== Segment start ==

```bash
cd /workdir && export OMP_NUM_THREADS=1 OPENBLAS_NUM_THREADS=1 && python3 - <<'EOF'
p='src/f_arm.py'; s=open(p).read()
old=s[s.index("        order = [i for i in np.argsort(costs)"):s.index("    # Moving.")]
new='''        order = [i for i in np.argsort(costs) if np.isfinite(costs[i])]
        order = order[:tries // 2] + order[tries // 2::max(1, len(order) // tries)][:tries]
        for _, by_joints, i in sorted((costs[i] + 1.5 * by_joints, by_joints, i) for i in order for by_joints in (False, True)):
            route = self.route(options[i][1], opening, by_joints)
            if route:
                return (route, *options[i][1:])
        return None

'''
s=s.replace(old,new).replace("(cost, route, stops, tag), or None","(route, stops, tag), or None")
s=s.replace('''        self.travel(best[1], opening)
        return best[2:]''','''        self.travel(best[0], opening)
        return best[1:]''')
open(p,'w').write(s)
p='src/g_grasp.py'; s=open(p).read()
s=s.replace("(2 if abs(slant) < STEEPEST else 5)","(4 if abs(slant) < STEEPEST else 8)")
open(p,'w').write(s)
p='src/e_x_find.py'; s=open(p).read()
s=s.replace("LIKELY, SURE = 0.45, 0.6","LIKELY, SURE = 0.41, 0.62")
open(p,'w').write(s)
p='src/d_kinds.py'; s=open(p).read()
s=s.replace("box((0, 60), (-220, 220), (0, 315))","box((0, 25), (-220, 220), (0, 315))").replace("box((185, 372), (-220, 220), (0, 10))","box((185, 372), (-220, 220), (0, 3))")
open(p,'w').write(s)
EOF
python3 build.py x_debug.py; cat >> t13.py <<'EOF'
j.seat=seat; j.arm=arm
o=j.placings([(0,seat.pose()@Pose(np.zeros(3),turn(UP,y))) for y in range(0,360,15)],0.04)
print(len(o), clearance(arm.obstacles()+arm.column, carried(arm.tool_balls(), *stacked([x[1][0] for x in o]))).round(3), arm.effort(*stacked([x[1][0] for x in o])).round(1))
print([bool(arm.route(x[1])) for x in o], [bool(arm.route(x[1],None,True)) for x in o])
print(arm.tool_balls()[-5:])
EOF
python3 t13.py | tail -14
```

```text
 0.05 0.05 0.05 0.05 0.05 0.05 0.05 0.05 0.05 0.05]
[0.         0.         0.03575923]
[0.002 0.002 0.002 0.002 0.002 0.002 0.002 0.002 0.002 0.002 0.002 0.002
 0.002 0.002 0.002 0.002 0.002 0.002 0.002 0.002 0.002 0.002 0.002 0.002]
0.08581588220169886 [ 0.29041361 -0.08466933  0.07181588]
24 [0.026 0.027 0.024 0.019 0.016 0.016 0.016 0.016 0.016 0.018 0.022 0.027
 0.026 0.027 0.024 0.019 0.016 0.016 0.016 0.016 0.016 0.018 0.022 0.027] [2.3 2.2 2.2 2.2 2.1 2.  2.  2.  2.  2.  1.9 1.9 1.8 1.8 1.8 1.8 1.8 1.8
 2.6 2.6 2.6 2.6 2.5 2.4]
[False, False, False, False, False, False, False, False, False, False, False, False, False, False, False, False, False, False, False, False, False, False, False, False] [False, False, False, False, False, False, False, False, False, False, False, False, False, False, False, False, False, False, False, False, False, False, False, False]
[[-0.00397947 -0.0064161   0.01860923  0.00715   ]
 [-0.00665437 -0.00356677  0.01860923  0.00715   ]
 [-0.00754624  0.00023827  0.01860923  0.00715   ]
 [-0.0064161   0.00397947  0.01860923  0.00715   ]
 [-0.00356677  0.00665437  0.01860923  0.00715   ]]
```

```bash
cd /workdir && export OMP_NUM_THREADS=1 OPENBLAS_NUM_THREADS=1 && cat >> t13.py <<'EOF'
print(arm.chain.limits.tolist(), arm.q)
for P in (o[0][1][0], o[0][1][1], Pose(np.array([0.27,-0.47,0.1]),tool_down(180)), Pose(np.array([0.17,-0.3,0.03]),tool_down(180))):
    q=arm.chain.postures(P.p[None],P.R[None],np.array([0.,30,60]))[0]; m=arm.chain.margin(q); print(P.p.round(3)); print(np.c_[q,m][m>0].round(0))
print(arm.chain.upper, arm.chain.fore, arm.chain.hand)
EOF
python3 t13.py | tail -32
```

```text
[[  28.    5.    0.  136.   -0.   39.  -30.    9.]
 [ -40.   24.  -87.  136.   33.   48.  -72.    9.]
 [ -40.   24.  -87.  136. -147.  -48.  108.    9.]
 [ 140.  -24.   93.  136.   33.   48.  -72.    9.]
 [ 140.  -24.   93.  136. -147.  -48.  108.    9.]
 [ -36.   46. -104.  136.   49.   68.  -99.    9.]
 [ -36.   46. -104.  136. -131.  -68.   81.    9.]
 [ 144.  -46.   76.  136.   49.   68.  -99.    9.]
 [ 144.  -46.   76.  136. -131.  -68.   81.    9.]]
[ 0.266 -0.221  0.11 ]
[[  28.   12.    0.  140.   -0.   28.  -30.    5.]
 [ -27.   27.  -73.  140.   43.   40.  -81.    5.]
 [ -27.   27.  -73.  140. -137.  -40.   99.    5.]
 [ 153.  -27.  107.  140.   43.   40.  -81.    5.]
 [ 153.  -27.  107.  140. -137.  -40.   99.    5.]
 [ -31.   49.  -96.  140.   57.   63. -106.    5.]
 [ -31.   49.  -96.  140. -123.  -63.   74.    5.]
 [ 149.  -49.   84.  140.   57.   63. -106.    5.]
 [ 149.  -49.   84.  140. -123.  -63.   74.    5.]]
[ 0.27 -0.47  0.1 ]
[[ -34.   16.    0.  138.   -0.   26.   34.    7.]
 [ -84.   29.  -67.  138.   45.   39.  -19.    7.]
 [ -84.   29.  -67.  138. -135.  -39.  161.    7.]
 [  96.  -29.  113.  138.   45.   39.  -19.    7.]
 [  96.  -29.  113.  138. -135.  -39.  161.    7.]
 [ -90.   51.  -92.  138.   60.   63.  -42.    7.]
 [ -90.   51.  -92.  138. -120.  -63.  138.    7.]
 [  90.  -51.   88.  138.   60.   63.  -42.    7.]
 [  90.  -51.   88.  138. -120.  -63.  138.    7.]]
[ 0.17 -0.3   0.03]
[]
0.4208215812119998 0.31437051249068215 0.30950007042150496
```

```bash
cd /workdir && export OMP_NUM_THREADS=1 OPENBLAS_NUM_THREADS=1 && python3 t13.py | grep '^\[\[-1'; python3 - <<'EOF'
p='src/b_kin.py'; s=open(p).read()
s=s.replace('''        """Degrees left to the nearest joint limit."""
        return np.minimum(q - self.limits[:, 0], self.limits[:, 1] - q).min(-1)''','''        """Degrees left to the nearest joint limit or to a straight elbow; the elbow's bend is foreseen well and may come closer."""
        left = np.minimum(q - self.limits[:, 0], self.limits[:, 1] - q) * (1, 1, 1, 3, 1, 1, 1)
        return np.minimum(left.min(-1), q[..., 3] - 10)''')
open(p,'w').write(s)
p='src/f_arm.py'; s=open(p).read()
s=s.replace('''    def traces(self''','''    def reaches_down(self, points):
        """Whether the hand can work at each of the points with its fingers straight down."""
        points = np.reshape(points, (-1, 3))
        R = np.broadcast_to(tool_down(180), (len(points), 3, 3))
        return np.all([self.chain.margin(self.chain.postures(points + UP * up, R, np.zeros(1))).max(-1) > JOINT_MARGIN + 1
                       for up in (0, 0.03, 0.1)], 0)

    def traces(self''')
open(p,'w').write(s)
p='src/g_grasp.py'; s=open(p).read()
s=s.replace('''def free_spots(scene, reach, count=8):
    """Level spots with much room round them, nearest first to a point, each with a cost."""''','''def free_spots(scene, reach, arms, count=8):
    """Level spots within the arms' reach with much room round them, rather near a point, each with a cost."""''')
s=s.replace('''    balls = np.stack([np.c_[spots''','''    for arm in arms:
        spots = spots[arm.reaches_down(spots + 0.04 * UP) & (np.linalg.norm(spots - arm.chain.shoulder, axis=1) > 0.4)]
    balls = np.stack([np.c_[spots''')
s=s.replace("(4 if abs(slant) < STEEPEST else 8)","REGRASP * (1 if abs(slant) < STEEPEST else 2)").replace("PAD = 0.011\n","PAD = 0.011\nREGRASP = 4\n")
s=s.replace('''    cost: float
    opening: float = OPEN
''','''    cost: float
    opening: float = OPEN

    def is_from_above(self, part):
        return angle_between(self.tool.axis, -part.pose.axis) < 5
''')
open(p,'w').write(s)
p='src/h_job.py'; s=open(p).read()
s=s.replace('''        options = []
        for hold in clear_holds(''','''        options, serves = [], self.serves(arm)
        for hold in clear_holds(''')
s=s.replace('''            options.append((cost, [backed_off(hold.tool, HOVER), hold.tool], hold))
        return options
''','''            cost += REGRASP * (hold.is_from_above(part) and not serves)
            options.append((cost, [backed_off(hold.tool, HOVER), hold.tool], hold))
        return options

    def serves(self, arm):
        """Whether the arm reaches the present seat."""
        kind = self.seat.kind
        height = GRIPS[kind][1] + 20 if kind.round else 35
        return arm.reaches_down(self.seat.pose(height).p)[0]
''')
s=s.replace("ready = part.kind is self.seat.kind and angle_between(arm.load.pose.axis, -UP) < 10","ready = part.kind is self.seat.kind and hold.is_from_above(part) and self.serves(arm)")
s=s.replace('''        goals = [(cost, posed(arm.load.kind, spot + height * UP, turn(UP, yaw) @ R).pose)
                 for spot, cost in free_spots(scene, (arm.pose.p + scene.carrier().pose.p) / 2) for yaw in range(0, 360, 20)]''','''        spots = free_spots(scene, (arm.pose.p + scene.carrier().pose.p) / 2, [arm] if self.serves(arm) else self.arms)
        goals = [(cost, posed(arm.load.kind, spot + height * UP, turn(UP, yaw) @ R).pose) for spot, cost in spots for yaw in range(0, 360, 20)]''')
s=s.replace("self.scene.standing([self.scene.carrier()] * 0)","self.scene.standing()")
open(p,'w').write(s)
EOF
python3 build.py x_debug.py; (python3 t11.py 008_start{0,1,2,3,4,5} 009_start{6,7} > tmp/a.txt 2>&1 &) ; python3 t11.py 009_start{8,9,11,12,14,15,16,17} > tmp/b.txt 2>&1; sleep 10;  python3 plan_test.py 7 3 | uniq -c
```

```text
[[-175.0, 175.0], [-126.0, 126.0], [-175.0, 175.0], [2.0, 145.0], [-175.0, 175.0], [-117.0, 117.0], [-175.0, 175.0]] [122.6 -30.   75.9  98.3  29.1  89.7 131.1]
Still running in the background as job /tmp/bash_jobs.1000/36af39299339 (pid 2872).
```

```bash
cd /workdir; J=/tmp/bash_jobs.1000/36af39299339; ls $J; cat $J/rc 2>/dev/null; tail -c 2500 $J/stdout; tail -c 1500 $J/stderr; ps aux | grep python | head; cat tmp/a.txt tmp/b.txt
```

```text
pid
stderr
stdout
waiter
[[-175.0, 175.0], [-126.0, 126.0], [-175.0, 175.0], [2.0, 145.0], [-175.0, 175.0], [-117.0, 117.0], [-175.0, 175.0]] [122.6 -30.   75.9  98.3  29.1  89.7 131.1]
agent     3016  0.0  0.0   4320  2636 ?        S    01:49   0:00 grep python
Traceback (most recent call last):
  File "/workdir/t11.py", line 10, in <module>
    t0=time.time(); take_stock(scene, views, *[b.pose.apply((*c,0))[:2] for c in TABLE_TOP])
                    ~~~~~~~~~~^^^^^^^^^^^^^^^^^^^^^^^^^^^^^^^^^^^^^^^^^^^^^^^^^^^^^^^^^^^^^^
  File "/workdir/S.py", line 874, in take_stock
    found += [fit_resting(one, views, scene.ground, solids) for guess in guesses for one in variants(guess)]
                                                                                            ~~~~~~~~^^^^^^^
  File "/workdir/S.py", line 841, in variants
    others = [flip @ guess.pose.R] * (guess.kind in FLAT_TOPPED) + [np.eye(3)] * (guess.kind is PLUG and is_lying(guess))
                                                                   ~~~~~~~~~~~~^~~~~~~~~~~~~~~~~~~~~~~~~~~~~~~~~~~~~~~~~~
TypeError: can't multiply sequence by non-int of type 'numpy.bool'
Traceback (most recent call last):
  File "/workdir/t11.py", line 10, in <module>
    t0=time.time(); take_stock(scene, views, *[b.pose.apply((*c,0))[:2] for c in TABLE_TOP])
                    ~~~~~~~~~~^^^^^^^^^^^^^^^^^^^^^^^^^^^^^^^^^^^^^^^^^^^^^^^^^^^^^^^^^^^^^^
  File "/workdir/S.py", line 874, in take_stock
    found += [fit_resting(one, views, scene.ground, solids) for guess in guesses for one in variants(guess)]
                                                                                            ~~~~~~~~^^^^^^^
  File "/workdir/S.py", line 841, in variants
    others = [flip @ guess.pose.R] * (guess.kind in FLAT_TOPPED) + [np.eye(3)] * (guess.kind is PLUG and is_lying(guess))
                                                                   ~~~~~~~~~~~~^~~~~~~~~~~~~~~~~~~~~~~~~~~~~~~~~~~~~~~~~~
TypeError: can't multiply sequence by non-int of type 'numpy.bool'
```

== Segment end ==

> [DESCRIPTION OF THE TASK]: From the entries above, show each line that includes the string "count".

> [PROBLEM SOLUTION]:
s=s.replace('''def free_spots(scene, reach, count=8):
    """Level spots with much room round them, nearest first to a point, each with a cost."""''','''def free_spots(scene, reach, arms, count=8):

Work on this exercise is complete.